Starajmy się aktywnie spędzić urlop. Osobom z żylakami zaleca się umiarkowany ruch – spacery z kijkami, jazdę na rowerze czy zajęcia w wodzie. Pływanie usprawnia przepływ krwi w żyłach, łącząc trening mięśni i hydroterapię. Odradza się intensywne ćwiczenia siłowe i forsowne treningi (wspinaczka w górach czy wyczynowa jazda na rowerze). Pacjenci z żylakami powinni także zakładać specjalnie dopasowane rajstopy bądź pończochy uciskowe dobrane przez lekarza do indywidualnych potrzeb chorego.Kompresoterapia, czyli odpowiedni (nawet czterostopniowy) ucisk zmniejsza średnicę naczynia żylnego i ułatwia powrót krwi, zmniejszając dolegliwości bólowe i obrzęki.
W leczeniu zachowawczym duże znaczenie mają także leki zawierające diosminę, które poprawiają napięcie ścian żylnych, jednak nawet preparaty dostępne bez recepty powinno się stosować w porozumieniu z lekarzem.

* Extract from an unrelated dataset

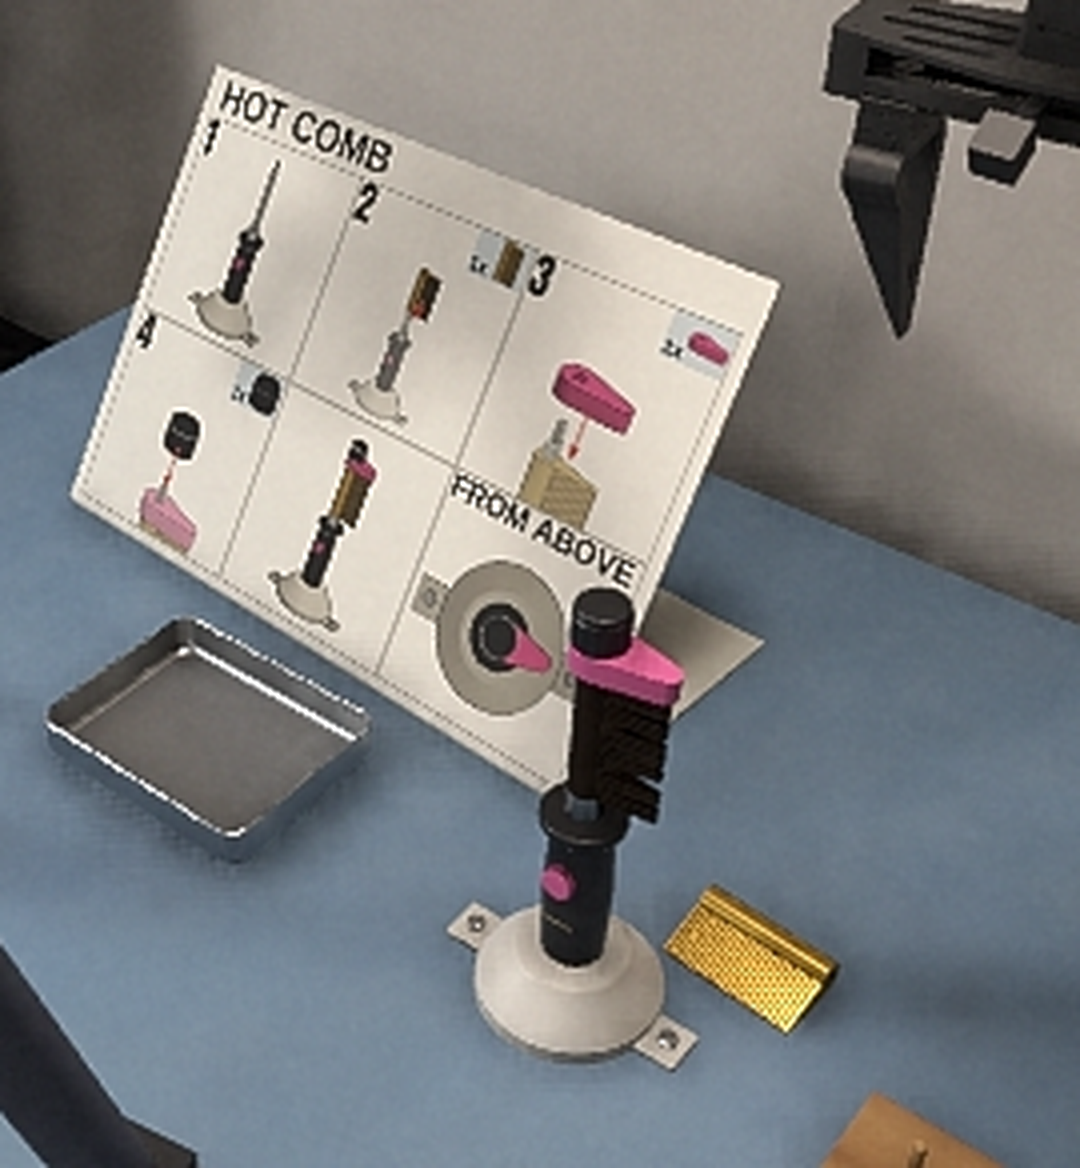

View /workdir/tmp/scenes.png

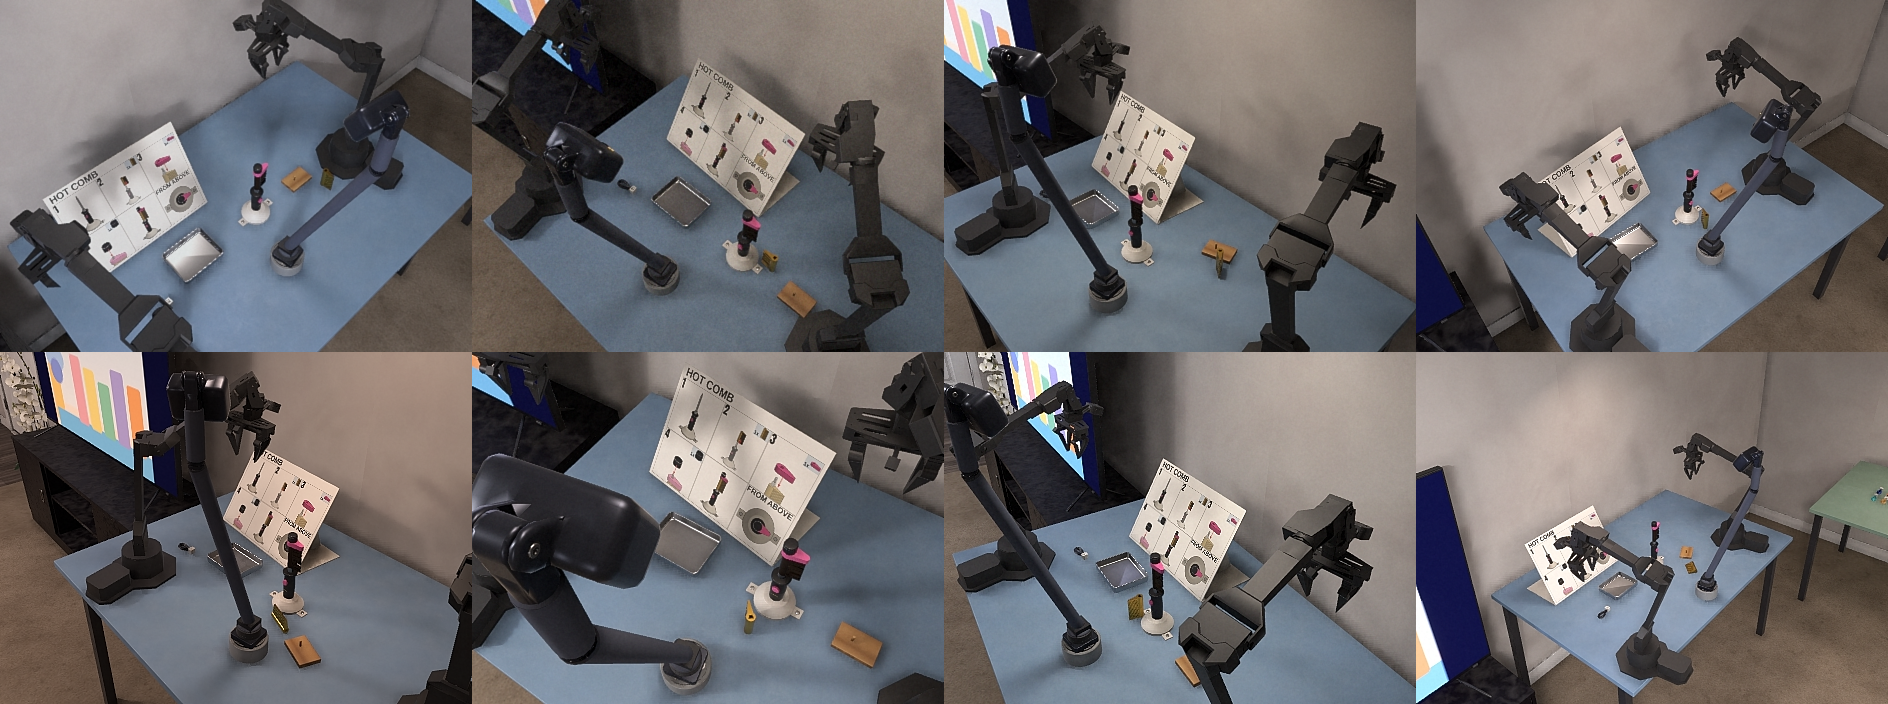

Wszelkie działania profilaktyczne usprawniające przepływ krwi oraz leczenie zachowawcze pomagają w przypadku mniejszych niewydolności żył, tak samo jak małoinwazyjne zabiegi skleroterapii (obliteracji), polegające na wstrzyknięciu substancji obkurczającej żyłę, która powoduje jej zamknięcie (więcej o leczeniu żylaków metodą skleroterapii www.tourmedica.pl/blog/leczenie-zylakow-metoda-skleroterapii )
Zabiegi chirurgiczne dają możliwość zamknięcia większych pni żylnych za pomocą energii lasera, fal radiowych, krioterapii czy pary wodnej. Coraz rzadziej wykonuje się tradycyjne operacje polegające na chirurgicznym usunięciu pnia żyły (tzw. stripping).